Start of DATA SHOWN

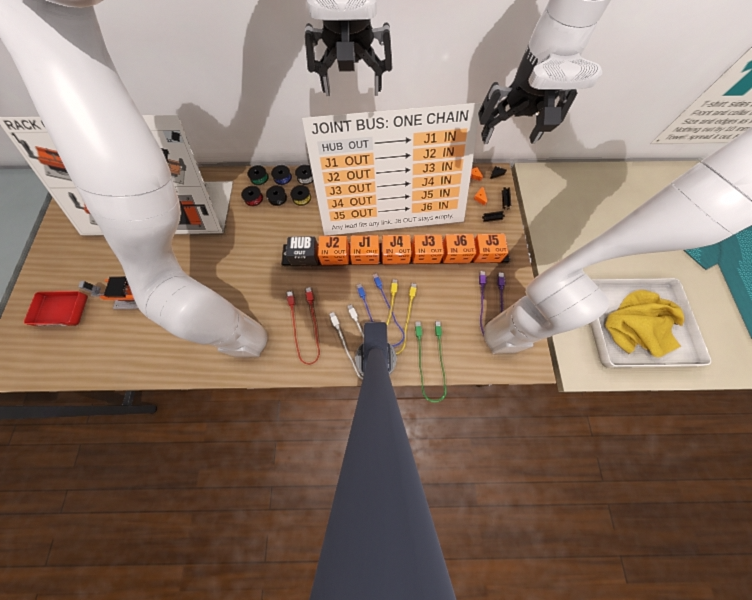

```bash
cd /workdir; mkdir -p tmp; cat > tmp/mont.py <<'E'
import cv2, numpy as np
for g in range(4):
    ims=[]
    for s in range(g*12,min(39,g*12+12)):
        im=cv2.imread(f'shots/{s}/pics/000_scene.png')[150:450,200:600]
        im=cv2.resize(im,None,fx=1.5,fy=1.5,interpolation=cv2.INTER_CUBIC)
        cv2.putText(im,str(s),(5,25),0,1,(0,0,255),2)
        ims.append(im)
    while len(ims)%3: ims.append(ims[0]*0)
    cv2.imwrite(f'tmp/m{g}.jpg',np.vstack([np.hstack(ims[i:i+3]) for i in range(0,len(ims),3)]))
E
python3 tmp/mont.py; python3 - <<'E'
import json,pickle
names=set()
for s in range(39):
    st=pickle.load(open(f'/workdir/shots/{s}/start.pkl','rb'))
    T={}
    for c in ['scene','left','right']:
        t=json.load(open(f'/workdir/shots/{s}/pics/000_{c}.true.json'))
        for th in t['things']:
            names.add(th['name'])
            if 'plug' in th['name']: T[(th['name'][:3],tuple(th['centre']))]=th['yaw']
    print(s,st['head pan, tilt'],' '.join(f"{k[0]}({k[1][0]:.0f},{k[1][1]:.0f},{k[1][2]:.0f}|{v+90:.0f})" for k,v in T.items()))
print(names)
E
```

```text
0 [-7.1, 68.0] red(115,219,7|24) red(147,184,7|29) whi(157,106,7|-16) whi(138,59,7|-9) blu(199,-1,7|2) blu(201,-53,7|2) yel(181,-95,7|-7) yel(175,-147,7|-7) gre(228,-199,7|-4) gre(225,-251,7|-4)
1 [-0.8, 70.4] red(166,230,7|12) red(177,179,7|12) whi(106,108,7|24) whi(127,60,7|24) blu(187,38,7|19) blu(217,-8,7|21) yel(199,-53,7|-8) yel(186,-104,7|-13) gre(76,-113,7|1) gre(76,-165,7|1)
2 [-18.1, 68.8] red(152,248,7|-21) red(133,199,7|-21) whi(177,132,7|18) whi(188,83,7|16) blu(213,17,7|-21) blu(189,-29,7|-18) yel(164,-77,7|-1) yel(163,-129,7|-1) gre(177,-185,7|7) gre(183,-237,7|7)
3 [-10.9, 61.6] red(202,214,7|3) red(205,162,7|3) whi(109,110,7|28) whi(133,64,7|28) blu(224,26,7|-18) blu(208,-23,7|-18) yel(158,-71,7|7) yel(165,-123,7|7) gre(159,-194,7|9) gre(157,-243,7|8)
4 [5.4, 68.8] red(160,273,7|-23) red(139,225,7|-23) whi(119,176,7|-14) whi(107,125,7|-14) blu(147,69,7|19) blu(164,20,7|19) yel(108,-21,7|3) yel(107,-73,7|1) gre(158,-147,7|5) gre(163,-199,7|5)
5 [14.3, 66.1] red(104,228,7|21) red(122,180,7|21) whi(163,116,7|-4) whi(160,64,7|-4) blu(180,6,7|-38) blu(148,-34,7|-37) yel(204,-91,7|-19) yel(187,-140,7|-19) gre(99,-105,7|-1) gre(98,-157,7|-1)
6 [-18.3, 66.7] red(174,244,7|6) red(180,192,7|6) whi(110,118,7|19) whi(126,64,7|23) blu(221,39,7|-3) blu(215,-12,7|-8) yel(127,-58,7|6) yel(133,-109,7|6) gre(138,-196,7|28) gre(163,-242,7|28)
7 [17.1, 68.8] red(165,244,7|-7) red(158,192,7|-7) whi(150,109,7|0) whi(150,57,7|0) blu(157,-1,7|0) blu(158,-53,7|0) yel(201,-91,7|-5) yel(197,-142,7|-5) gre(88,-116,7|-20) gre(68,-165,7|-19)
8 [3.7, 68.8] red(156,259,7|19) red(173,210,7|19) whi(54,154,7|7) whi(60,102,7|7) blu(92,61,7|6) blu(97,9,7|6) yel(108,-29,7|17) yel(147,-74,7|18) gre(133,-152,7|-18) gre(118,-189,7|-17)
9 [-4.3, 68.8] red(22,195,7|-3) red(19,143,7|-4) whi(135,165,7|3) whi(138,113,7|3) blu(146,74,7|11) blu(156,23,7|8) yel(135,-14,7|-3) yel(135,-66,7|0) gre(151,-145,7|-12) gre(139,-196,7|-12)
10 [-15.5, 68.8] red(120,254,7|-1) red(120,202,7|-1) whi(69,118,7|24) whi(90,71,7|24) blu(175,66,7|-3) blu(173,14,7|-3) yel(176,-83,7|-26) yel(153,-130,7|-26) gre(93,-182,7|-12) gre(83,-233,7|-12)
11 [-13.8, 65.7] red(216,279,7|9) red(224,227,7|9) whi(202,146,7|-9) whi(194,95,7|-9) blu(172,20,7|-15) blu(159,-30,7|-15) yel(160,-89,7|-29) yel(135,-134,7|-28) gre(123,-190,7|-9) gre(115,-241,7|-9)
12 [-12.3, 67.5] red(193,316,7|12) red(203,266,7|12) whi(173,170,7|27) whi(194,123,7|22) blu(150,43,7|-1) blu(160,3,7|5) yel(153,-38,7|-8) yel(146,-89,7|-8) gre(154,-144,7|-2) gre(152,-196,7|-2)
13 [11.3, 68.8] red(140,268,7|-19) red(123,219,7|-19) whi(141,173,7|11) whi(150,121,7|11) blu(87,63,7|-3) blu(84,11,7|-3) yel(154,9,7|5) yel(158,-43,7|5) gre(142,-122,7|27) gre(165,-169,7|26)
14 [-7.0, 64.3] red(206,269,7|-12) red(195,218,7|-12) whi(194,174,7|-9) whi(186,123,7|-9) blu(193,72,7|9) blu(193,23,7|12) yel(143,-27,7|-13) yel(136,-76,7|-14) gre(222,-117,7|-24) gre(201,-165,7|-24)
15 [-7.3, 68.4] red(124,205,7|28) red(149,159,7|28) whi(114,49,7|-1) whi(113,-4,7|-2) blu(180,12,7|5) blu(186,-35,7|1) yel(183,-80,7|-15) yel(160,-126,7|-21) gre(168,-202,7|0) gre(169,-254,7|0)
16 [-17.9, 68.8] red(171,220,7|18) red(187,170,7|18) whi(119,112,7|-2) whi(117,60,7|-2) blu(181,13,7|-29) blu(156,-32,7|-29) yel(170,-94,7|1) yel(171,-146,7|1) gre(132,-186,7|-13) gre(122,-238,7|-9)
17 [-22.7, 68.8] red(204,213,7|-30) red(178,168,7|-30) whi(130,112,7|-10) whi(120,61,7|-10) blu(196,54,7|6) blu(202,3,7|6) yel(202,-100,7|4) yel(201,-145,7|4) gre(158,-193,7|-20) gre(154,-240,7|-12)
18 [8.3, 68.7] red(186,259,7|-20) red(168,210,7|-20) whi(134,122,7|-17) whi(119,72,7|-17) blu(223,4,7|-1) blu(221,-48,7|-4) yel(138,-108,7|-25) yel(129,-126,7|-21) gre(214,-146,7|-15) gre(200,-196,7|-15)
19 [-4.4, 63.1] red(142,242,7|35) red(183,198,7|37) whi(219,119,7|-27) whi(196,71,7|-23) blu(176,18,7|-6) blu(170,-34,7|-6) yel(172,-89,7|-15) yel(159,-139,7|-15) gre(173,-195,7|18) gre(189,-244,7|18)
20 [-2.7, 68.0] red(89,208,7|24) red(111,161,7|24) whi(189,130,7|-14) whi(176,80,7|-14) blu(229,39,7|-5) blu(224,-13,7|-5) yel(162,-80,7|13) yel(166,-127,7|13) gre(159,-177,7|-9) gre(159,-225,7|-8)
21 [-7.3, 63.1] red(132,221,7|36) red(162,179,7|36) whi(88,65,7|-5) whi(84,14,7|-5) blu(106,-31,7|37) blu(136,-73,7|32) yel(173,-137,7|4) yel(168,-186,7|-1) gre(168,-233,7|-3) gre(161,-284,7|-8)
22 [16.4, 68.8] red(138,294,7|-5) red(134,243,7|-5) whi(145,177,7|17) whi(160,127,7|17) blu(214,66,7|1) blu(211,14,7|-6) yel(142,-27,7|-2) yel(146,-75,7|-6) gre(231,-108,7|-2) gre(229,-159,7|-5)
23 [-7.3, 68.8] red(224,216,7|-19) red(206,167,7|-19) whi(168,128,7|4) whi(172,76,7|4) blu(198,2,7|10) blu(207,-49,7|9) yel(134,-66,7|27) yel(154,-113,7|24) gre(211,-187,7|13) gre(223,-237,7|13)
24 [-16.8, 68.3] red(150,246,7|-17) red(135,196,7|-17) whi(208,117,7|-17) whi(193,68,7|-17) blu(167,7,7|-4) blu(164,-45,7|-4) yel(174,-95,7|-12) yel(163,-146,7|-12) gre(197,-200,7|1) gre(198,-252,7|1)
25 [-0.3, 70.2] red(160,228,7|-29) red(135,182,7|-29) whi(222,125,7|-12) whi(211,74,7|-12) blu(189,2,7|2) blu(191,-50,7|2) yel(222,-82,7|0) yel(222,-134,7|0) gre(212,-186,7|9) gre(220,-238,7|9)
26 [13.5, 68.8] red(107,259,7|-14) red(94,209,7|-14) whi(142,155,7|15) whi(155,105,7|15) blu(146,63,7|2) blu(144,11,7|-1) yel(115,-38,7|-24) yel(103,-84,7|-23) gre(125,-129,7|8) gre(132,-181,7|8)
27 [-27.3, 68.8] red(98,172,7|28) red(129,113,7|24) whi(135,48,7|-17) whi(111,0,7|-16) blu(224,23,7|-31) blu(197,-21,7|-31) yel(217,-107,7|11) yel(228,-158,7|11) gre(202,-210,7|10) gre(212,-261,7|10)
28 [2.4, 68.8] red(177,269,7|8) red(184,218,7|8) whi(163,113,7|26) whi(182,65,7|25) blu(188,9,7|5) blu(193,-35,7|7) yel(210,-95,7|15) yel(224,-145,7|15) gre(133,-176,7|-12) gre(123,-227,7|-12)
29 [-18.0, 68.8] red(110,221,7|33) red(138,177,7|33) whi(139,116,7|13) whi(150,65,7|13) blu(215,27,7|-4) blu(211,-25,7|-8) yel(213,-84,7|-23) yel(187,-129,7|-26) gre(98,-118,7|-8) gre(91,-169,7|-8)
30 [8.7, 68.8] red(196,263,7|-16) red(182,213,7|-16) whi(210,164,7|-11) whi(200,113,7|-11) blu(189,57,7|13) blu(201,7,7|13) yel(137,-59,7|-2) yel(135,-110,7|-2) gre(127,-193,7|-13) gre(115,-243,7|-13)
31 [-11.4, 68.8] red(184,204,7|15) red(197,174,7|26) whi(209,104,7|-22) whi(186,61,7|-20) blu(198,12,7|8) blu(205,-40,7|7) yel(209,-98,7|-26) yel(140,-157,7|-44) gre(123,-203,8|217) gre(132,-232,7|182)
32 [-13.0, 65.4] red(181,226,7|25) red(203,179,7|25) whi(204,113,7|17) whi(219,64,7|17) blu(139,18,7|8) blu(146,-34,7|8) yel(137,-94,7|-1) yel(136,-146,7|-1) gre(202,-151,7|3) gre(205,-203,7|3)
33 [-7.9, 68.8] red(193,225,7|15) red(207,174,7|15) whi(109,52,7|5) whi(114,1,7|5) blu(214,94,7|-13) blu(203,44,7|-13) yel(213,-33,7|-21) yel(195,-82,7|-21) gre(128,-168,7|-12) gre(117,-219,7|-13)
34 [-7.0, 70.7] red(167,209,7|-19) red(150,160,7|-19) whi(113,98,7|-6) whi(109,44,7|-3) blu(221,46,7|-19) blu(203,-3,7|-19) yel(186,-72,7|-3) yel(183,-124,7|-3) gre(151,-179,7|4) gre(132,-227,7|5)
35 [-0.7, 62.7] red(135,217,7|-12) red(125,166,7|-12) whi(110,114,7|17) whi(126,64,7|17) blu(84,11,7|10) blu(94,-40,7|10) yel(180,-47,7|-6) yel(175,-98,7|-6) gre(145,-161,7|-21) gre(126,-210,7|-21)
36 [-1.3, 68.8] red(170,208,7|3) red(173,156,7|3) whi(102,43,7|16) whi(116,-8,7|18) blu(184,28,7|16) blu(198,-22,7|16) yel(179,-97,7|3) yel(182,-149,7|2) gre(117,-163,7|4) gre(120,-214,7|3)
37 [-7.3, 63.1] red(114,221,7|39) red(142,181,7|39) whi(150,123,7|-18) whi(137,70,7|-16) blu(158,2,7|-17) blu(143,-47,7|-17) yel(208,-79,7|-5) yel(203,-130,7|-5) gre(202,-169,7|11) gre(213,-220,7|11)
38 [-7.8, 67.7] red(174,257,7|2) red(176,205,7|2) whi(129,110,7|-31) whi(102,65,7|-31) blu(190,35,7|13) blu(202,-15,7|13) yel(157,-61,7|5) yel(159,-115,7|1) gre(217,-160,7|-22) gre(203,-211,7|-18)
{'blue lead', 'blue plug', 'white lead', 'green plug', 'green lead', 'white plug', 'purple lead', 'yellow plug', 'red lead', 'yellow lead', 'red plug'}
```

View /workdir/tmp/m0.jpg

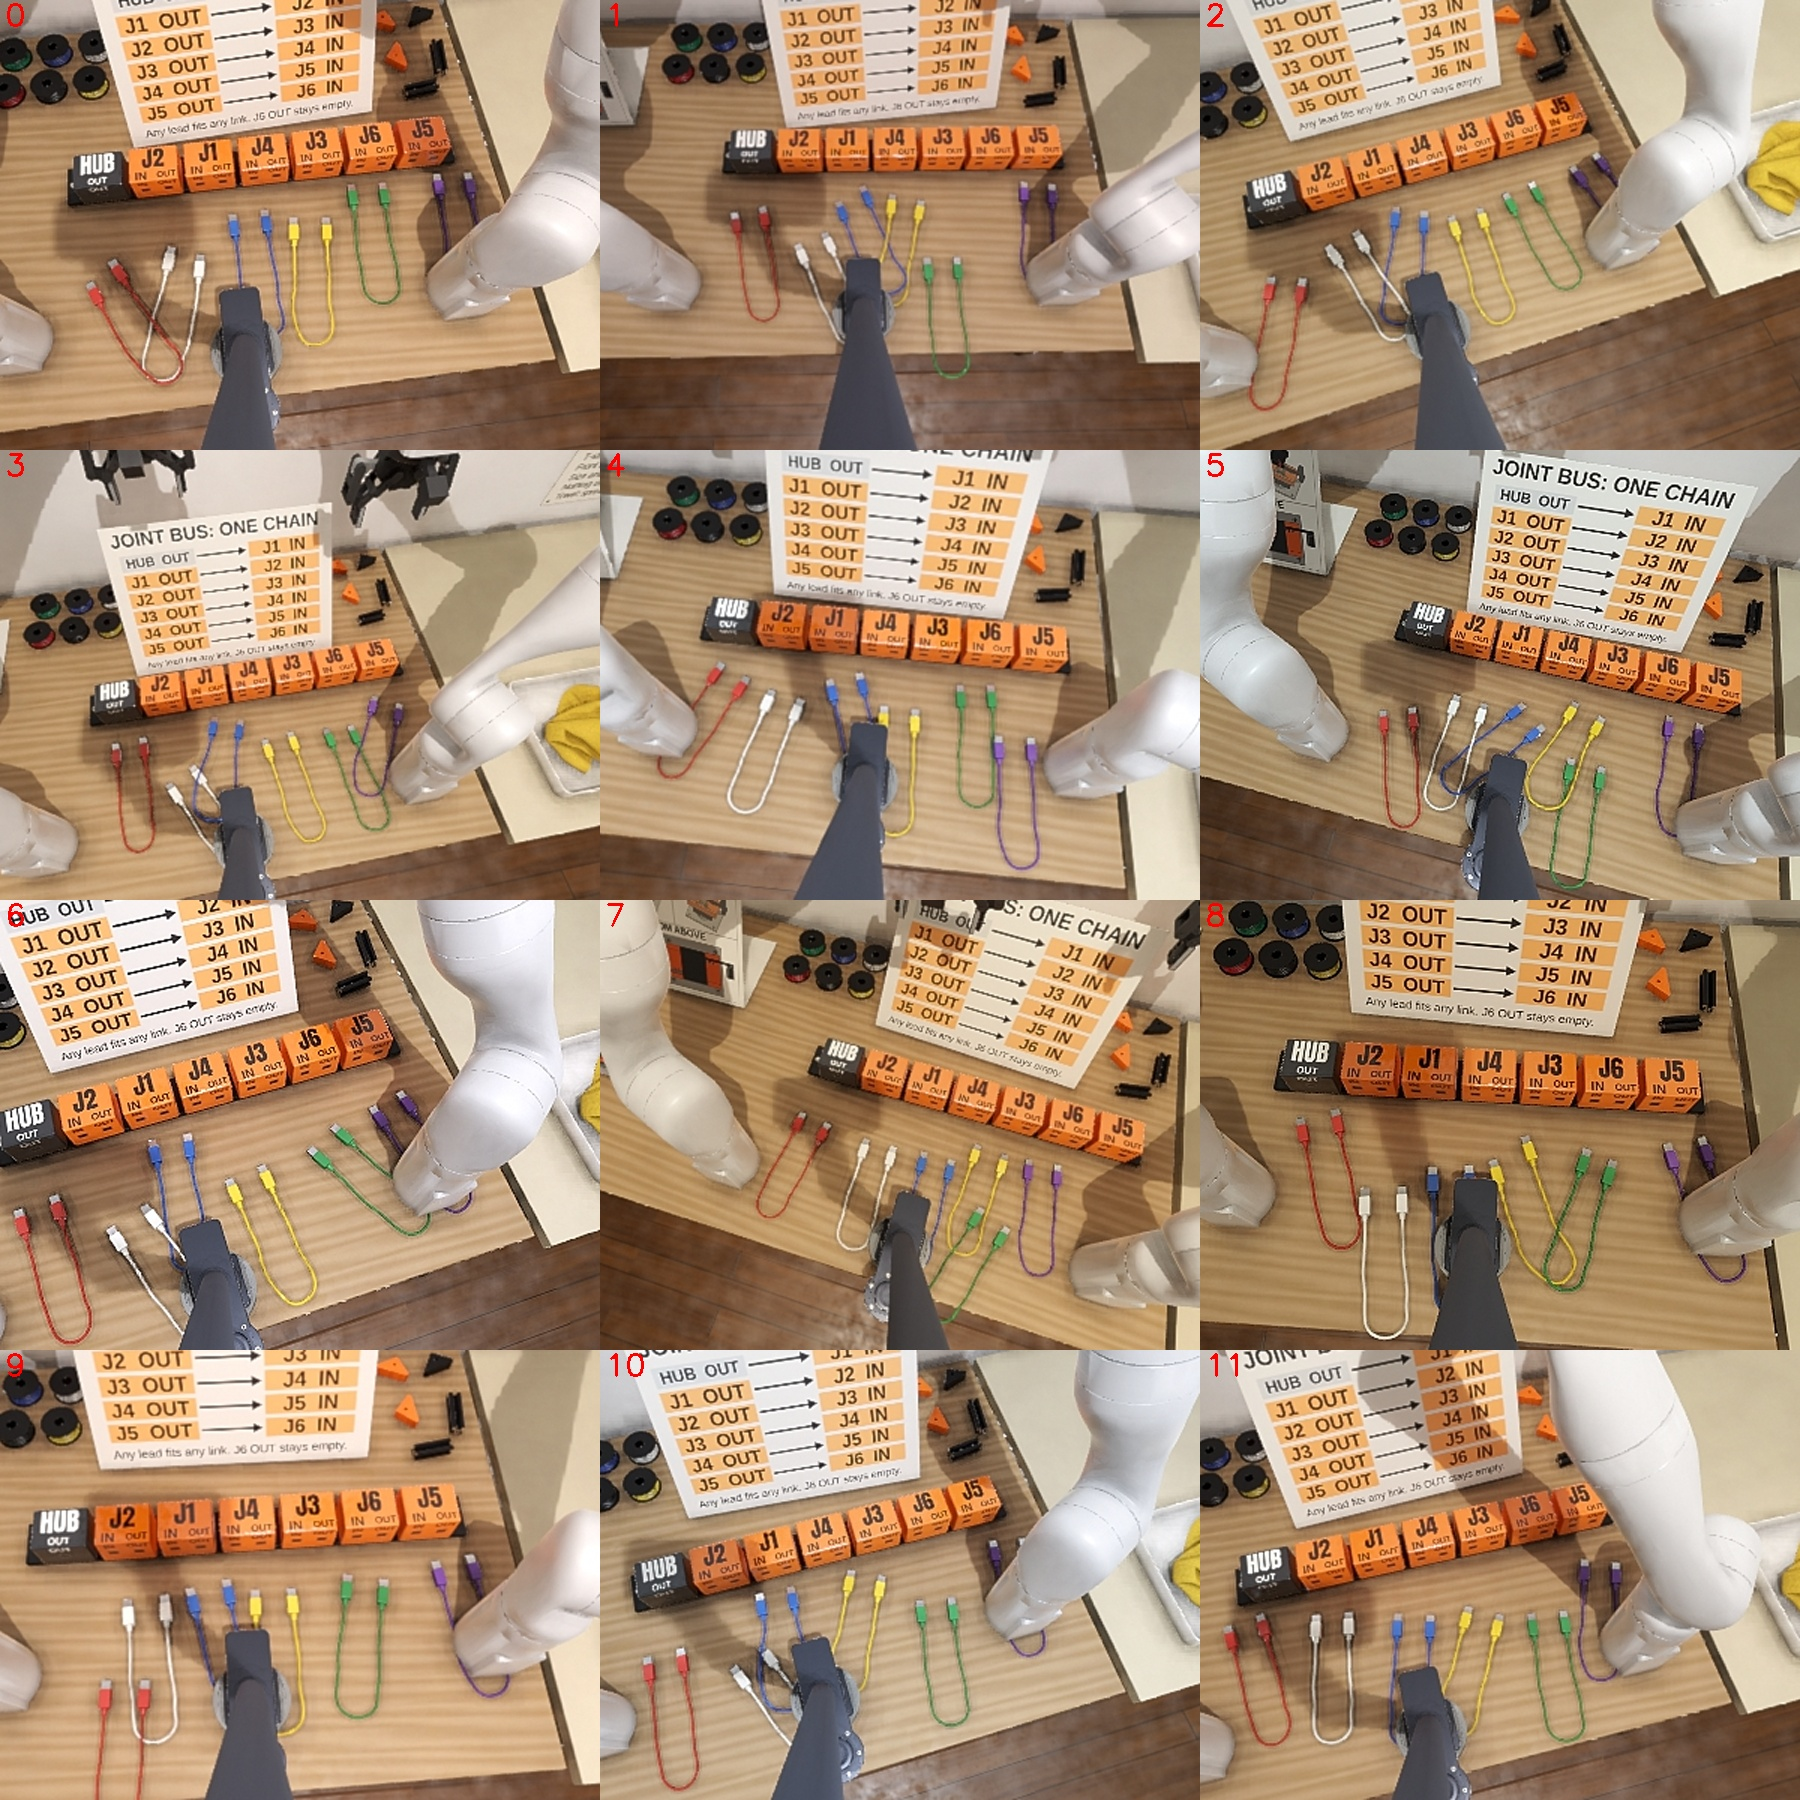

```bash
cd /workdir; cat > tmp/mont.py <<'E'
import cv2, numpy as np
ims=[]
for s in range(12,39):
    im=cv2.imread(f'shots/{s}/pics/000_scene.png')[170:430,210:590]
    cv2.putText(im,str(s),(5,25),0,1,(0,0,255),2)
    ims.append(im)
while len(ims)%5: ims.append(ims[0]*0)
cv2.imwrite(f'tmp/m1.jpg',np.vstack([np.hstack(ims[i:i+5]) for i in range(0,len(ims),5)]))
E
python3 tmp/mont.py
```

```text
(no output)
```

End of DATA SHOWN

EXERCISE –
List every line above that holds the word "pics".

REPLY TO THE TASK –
        im=cv2.imread(f'shots/{s}/pics/000_scene.png')[150:450,200:600]
        t=json.load(open(f'/workdir/shots/{s}/pics/000_{c}.true.json'))
    im=cv2.imread(f'shots/{s}/pics/000_scene.png')[170:430,210:590]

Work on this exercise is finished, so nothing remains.